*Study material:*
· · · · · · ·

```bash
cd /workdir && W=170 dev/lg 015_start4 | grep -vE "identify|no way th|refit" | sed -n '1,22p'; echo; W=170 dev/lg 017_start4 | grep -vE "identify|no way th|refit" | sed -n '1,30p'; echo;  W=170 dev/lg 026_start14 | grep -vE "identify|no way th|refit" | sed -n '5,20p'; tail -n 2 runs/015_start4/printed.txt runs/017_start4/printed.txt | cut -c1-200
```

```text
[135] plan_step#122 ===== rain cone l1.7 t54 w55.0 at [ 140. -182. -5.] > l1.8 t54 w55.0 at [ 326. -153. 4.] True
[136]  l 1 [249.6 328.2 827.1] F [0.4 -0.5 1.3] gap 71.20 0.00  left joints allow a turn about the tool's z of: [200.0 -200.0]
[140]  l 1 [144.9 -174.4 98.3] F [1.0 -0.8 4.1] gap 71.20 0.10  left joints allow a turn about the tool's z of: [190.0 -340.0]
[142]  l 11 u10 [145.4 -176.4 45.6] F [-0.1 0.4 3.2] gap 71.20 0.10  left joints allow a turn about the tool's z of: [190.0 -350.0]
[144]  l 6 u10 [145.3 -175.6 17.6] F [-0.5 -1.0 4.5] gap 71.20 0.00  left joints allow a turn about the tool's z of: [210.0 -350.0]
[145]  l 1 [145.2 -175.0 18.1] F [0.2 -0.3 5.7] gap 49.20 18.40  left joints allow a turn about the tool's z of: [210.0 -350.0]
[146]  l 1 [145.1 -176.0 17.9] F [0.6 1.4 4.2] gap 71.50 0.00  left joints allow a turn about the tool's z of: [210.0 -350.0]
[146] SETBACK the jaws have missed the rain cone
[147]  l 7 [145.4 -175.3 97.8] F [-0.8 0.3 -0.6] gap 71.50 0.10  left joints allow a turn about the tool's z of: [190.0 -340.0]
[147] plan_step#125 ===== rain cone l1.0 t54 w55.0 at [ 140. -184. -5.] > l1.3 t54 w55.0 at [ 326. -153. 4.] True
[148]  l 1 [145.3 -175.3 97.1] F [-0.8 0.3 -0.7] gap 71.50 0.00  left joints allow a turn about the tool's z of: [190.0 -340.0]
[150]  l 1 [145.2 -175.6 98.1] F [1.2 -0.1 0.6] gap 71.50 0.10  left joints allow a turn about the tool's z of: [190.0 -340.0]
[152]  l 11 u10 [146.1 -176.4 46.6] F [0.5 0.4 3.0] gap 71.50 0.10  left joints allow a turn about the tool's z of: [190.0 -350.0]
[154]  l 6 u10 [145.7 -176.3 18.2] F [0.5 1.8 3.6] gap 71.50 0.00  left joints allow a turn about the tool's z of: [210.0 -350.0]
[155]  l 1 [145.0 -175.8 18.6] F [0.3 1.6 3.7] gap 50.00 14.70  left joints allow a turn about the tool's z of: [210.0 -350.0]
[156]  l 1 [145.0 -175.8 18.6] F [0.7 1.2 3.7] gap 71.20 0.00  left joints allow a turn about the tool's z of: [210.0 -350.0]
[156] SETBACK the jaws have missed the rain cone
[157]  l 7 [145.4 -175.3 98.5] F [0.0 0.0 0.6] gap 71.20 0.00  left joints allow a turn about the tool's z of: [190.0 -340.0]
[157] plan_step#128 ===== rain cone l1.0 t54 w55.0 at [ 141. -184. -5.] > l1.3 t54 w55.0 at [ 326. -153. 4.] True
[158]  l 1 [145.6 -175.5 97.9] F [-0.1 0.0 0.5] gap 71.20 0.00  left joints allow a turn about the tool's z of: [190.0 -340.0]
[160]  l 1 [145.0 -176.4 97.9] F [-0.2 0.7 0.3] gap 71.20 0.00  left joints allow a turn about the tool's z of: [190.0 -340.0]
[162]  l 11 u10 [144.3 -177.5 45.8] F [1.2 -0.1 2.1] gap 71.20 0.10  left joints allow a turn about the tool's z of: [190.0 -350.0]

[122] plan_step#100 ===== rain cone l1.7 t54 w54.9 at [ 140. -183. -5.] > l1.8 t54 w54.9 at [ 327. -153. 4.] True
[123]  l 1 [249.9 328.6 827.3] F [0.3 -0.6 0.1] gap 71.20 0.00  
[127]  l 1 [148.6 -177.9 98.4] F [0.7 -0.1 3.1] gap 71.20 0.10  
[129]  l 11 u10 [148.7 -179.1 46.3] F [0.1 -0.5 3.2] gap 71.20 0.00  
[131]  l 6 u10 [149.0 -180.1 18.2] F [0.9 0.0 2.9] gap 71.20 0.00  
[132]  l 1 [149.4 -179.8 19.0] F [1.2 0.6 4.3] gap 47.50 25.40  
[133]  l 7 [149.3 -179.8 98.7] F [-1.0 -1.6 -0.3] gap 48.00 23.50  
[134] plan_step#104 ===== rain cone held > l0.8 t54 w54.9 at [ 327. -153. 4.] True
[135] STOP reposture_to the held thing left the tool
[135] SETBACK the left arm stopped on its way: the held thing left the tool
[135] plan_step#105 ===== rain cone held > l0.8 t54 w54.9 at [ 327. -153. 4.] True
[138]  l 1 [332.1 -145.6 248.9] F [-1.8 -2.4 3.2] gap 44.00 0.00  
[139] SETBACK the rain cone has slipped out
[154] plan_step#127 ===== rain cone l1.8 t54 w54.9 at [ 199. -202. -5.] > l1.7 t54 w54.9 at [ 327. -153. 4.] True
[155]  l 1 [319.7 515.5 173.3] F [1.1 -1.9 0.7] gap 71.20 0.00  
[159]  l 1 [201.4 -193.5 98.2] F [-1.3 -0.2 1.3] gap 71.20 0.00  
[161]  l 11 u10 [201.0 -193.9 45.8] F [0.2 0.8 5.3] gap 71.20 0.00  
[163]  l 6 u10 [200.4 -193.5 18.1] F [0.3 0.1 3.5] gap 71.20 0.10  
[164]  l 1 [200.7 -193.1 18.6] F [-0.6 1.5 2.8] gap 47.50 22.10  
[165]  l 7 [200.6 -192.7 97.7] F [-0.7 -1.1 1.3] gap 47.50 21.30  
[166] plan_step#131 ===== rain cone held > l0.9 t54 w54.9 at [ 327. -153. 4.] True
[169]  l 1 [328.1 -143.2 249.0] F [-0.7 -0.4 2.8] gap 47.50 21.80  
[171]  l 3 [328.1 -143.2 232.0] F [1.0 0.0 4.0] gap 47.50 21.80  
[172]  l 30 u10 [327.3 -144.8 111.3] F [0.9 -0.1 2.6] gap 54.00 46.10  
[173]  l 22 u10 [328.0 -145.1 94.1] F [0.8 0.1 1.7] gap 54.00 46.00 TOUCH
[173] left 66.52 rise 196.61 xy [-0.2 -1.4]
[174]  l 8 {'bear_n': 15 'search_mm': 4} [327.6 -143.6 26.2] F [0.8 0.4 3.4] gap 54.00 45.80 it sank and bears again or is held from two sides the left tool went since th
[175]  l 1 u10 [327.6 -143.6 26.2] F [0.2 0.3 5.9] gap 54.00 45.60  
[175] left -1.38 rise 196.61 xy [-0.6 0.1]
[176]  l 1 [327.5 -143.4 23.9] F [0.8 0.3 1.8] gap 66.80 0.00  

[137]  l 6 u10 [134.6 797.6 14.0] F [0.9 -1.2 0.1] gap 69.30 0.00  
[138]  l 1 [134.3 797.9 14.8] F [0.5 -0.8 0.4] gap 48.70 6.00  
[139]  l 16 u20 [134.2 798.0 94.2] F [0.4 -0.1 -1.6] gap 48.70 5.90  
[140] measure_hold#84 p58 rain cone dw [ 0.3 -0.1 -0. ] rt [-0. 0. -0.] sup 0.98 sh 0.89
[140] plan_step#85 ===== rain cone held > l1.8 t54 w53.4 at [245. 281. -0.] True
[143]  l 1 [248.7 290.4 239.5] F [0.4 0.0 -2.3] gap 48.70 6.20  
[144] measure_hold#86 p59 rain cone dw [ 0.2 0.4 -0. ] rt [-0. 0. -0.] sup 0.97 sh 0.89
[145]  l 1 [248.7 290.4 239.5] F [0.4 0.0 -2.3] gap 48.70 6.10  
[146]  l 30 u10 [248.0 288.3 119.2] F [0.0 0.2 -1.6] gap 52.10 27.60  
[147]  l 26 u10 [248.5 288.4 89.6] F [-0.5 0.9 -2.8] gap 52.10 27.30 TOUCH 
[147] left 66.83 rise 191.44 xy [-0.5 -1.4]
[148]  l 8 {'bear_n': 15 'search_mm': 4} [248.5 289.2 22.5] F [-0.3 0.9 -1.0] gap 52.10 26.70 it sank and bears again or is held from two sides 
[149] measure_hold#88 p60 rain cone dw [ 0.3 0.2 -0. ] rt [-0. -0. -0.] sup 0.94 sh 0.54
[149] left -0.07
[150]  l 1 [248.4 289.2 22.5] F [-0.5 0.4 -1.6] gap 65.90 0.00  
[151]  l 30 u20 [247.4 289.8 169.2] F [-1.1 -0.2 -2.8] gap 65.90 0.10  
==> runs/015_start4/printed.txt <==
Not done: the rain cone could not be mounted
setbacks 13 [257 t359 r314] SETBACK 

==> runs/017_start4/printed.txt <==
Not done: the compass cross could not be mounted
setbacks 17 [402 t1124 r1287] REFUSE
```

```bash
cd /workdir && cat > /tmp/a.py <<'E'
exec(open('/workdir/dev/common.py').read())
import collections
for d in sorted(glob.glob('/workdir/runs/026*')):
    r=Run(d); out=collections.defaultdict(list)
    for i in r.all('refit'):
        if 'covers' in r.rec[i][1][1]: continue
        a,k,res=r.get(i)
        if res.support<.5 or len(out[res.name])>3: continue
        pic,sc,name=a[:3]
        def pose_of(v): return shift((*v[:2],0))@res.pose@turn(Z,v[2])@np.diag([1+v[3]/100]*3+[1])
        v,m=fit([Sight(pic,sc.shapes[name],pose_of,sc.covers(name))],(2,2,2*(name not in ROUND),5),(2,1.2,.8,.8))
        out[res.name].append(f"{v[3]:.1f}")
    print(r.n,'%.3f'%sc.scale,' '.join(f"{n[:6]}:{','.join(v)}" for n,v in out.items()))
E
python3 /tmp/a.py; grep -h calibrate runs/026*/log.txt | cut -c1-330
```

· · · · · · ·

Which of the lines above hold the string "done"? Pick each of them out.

Not done: the rain cone could not be mounted
Not done: the compass cross could not be mounted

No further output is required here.